Sunday, 1 February 2015

Girault visits amid gloomy presidential prospects


French presidential envoy Jean-Francois Girault is scheduled to visit Beirut early this week in a new attempt aimed at ending the political deadlock that has left Lebanon without a president for over eight months.


However, Girault’s visit, the second to Lebanon in less than two months as part of a French initiative designed to prod rival Lebanese leaders to agree on a consensus president, comes amid bleak prospects for breaking the presidential impasse after Iran refused to respond favorably to the French efforts, diplomatic sources said.


“The French initiative, which has been put on hold for now, will remain in limbo until the fate of the ongoing behind-the-scene negotiations is known in order to find out whether they will lead to positive results,” an Arab diplomat based in a European country said, referring to Iran’s ongoing talks with Western powers over its nuclear program.


“Each of international negotiators is upholding cards of pressure which makes the French initiative, whose broad lines are articulated by Girault, useless,” he said.


Girault, head of the French Foreign Ministry’s Middle East and North Africa Department, who held talks on the presidential crisis with rival Lebanese leaders during his trip to Beirut in December, has also visited Saudi Arabia, Iran and the Vatican for the same purpose.


The Arab diplomat noted that the high-ranking foreign officials, including U.S. President Barak Obama and Iranian Foreign Minister Mohammad Javad Zarif, who thronged to Saudi Arabia last week to offer condolences over the death of King Abdullah, have sent a minor signal about the openness of lines between Riyadh and Tehran that could help find a solution to the presidential crisis in Lebanon.


“The outcome of regional developments will shape the new political outlook of the region,” he said.


Despite the gloomy prospects over the presidential election, as a result of Iran’s reluctance to respond favorably to the French initiative by referring Girault to its allies in Lebanon, the diplomat disclosed that the French envoy might be carrying a new proposal to discuss with Lebanese officials that could help break the deadlock.


Girault has requested meetings with Speaker Nabih Berri, Prime Minister Tammam Salam and other leaders. They will find out from the French envoy whether he was coming here on a fact-finding visit to accompany the internal dialogues (between the Future Movement and Hezbollah and between the Free Patriotic Movement and the Lebanese Forces), or whether he will present new ideas to resolve the presidential crisis.


Ahead of Girault’s visit to Lebanon, it was reported that French diplomats held preliminary meetings with some Lebanese factions, including Hezbollah, that could help define the path of the ongoing local and regional consultations over the presidential election.


However, a Lebanese source in contact with Girault told The Daily Star that the French envoy’s new visit does not entail more than France’s insistence on proceeding with its initiative over Lebanon’s presidential election and sounding out the views of Lebanese leaders in light of the ongoing dialogue among rival factions.
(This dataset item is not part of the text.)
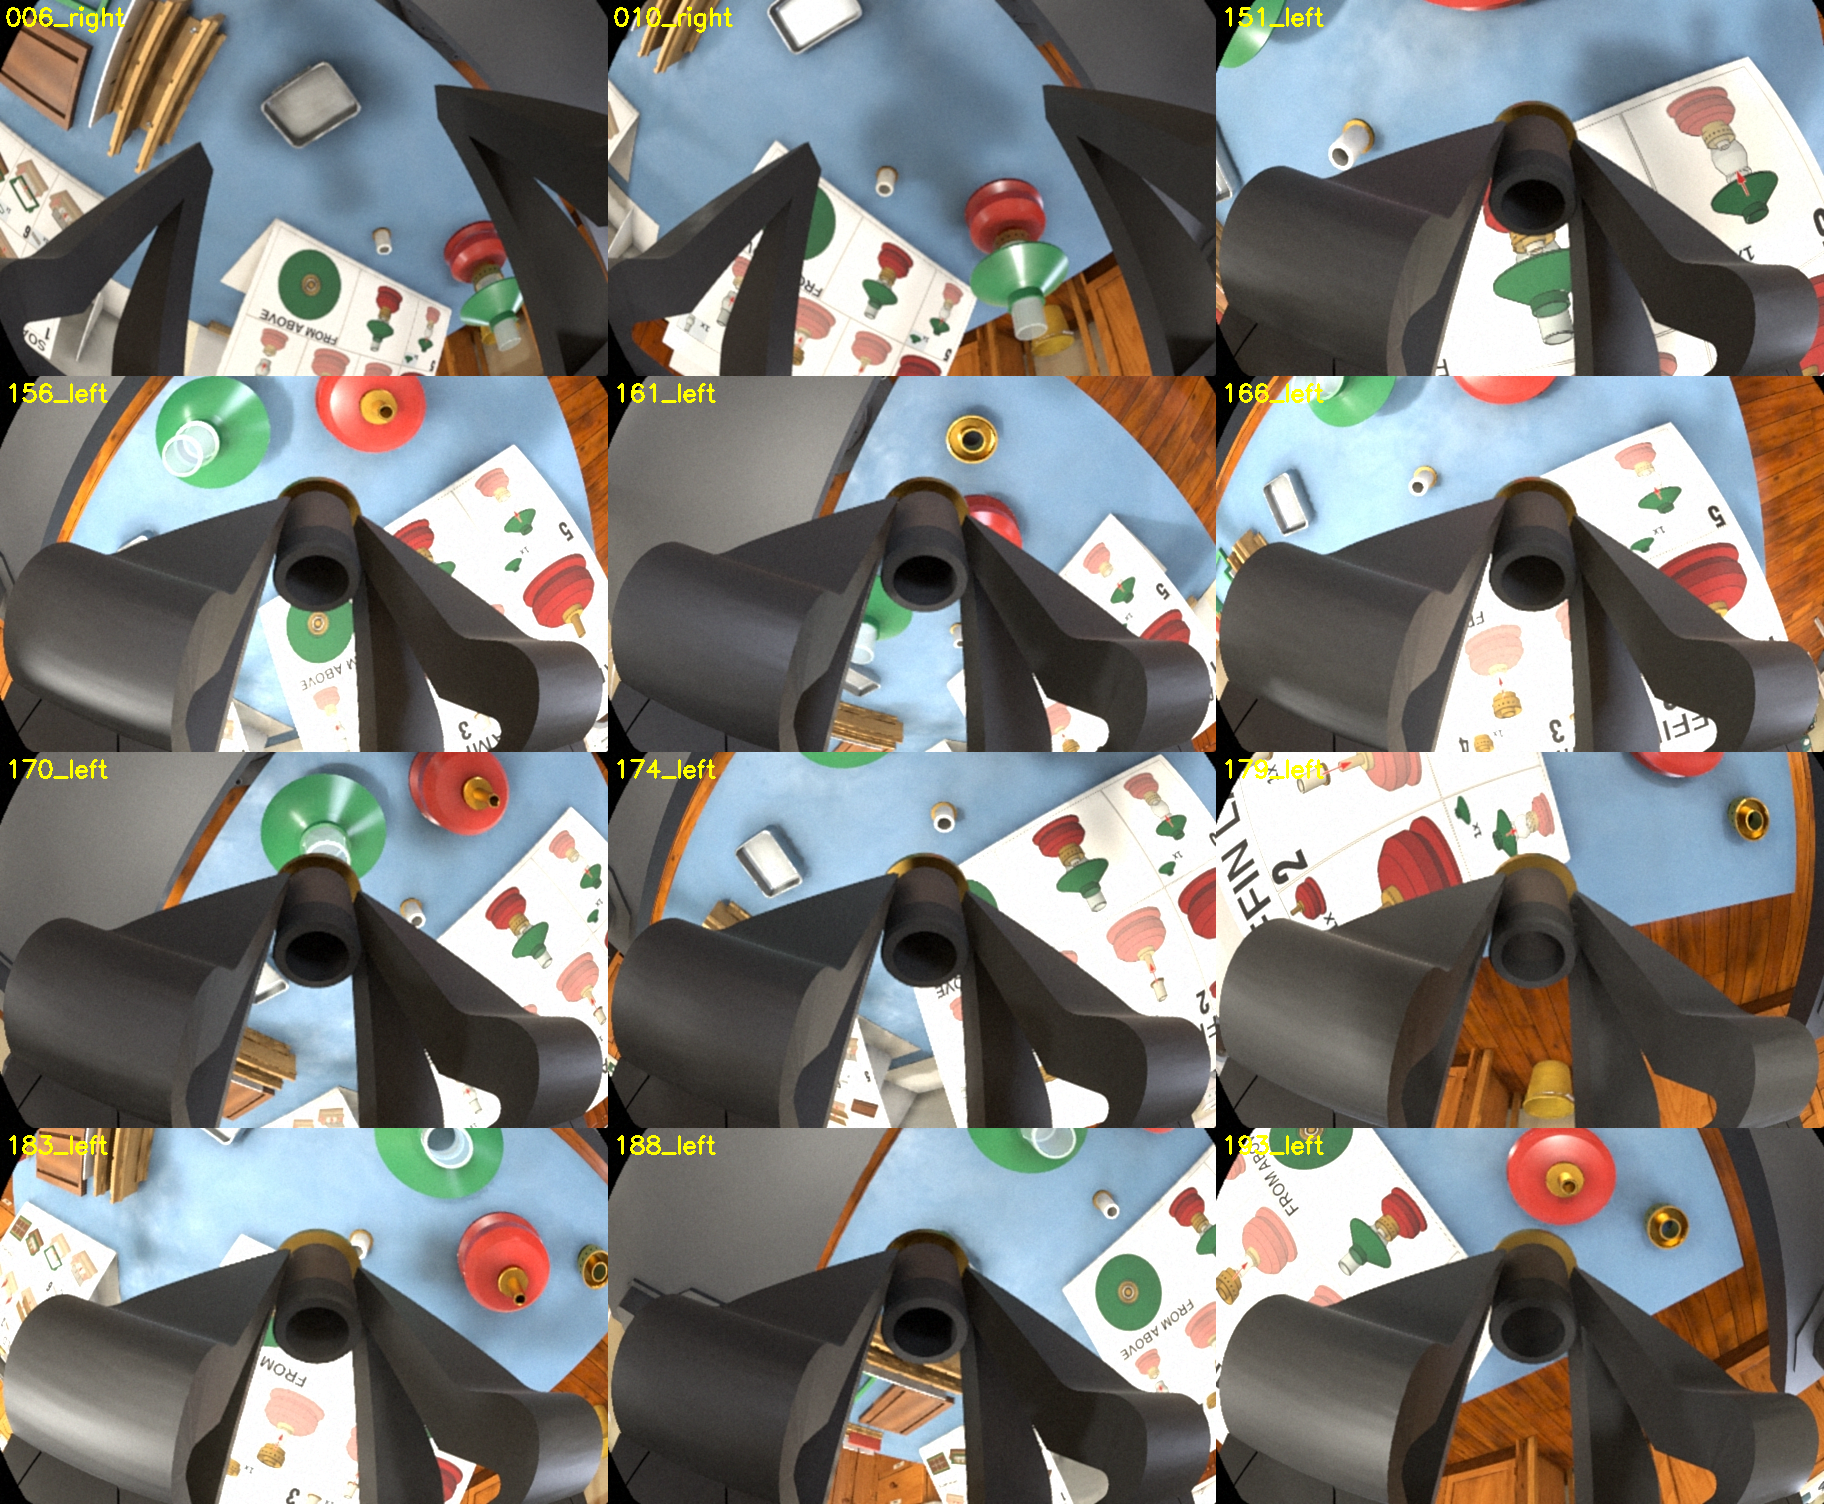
France wants to keep the presidential election issue on the go, while waiting for local and regional conditions to be ripe for the election of a consensus president, the source said.


Despite Girault’s upcoming visit to Beirut, the attention of the Lebanese, who have become accustomed to the presidential vacuum, is currently focused on other issues, mainly the deteriorating security situation in the country, on Lebanon’s northern and eastern border with Syria, and the southern border with Israel, the source added.


Although Girault’s visit is a follow-up to previous trips he made to Lebanon and other countries in the region, the source said the envoy has reached the conviction that none of the countries concerned with the Lebanese presidential crisis is ready to facilitate the French initiative. France is facing successive frustrations in its foreign policy, primarily in the Middle East.


Should Iran decide to cooperate over the presidential issue, it prefers to deal directly with the United States, the main player, the source said.


He added that the U.S. and Saudi Arabia were willing to see the presidential election take place before a nuclear agreement is signed between Iran and Western powers. The Vatican also encourages this approach, but it does not seem that solutions for the presidential crisis have been put on the right track.